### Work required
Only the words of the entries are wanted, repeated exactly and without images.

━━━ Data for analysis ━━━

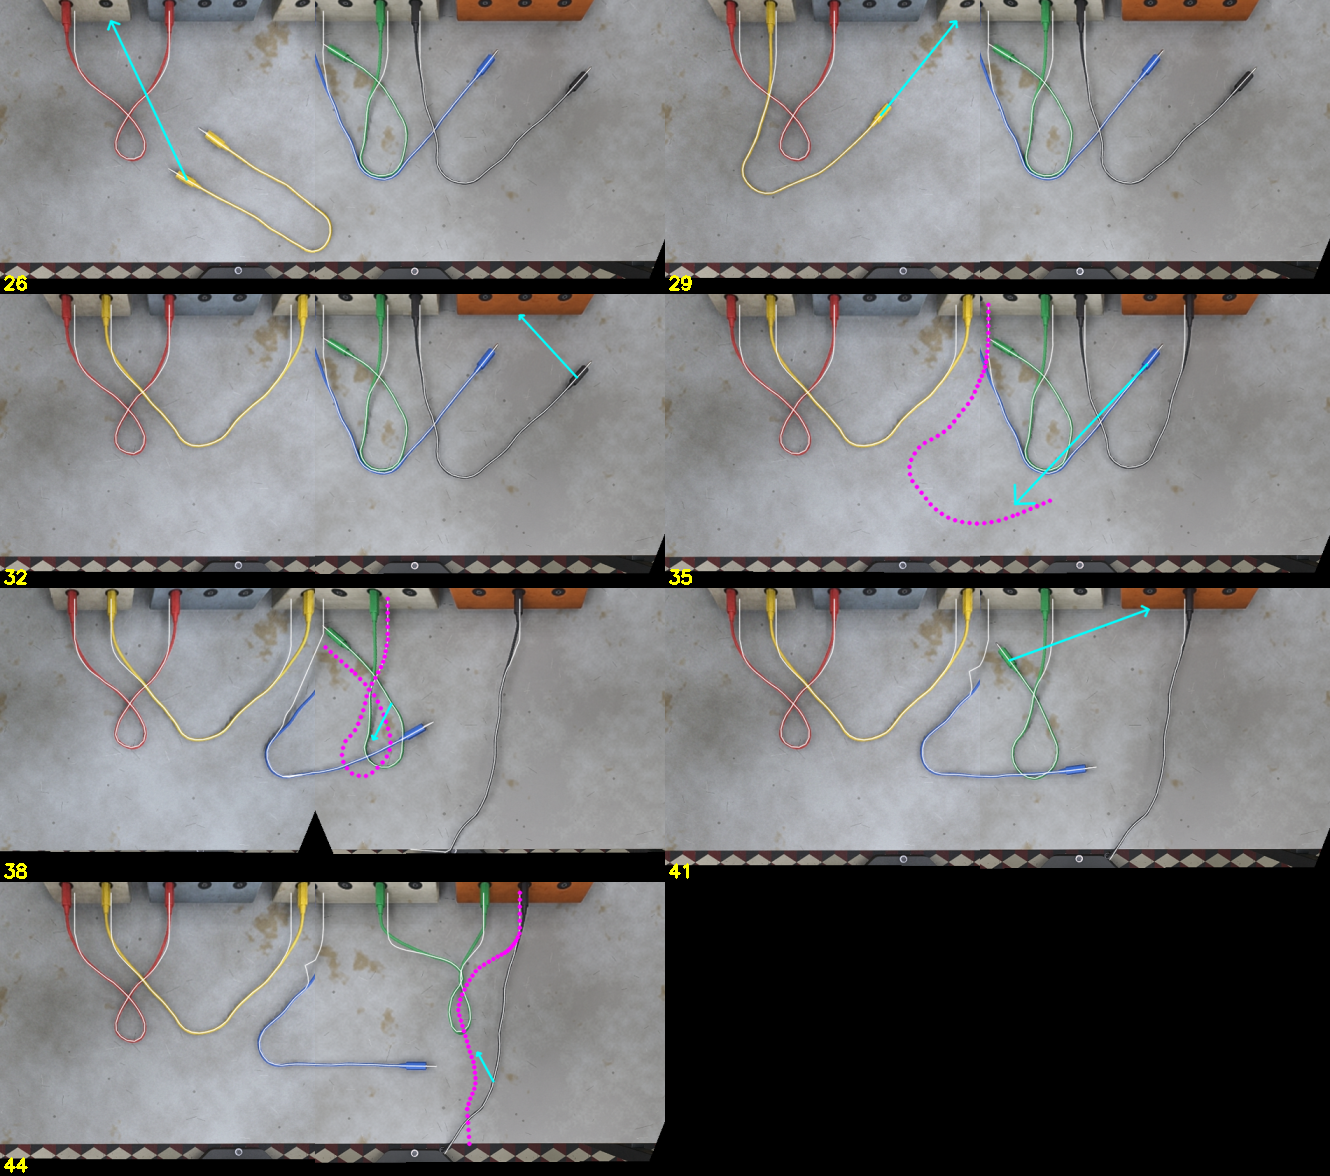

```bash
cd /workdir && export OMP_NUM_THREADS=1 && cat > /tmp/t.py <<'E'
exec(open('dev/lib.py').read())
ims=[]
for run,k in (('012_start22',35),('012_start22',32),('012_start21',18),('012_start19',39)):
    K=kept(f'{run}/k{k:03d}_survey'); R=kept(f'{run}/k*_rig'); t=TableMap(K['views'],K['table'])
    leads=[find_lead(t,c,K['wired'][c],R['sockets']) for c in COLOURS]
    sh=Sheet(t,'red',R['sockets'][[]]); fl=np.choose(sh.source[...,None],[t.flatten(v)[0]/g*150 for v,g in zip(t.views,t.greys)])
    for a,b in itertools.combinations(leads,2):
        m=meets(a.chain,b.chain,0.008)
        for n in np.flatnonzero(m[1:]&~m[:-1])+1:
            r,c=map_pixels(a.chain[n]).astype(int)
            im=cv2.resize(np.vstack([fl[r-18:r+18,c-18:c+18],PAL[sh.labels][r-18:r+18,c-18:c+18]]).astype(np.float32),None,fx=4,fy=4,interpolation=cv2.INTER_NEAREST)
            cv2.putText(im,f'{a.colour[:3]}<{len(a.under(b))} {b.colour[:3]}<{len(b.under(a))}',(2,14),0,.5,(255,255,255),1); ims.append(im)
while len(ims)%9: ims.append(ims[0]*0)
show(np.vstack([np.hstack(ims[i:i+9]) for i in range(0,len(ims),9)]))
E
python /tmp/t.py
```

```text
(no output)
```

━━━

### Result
```bash
cd /workdir && export OMP_NUM_THREADS=1 && cat > /tmp/t.py <<'E'
exec(open('dev/lib.py').read())
ims=[]
for run,k in (('012_start22',35),('012_start22',32),('012_start21',18),('012_start19',39)):
    K=kept(f'{run}/k{k:03d}_survey'); R=kept(f'{run}/k*_rig'); t=TableMap(K['views'],K['table'])
    leads=[find_lead(t,c,K['wired'][c],R['sockets']) for c in COLOURS]
    sh=Sheet(t,'red',R['sockets'][[]]); fl=np.choose(sh.source[...,None],[t.flatten(v)[0]/g*150 for v,g in zip(t.views,t.greys)])
    for a,b in itertools.combinations(leads,2):
        m=meets(a.chain,b.chain,0.008)
        for n in np.flatnonzero(m[1:]&~m[:-1])+1:
            r,c=map_pixels(a.chain[n]).astype(int)
            im=cv2.resize(np.vstack([fl[r-18:r+18,c-18:c+18],PAL[sh.labels][r-18:r+18,c-18:c+18]]).astype(np.float32),None,fx=4,fy=4,interpolation=cv2.INTER_NEAREST)
            cv2.putText(im,f'{a.colour[:3]}<{len(a.under(b))} {b.colour[:3]}<{len(b.under(a))}',(2,14),0,.5,(255,255,255),1); ims.append(im)
while len(ims)%9: ims.append(ims[0]*0)
show(np.vstack([np.hstack(ims[i:i+9]) for i in range(0,len(ims),9)]))
E
python /tmp/t.py
```

```text
(no output)
```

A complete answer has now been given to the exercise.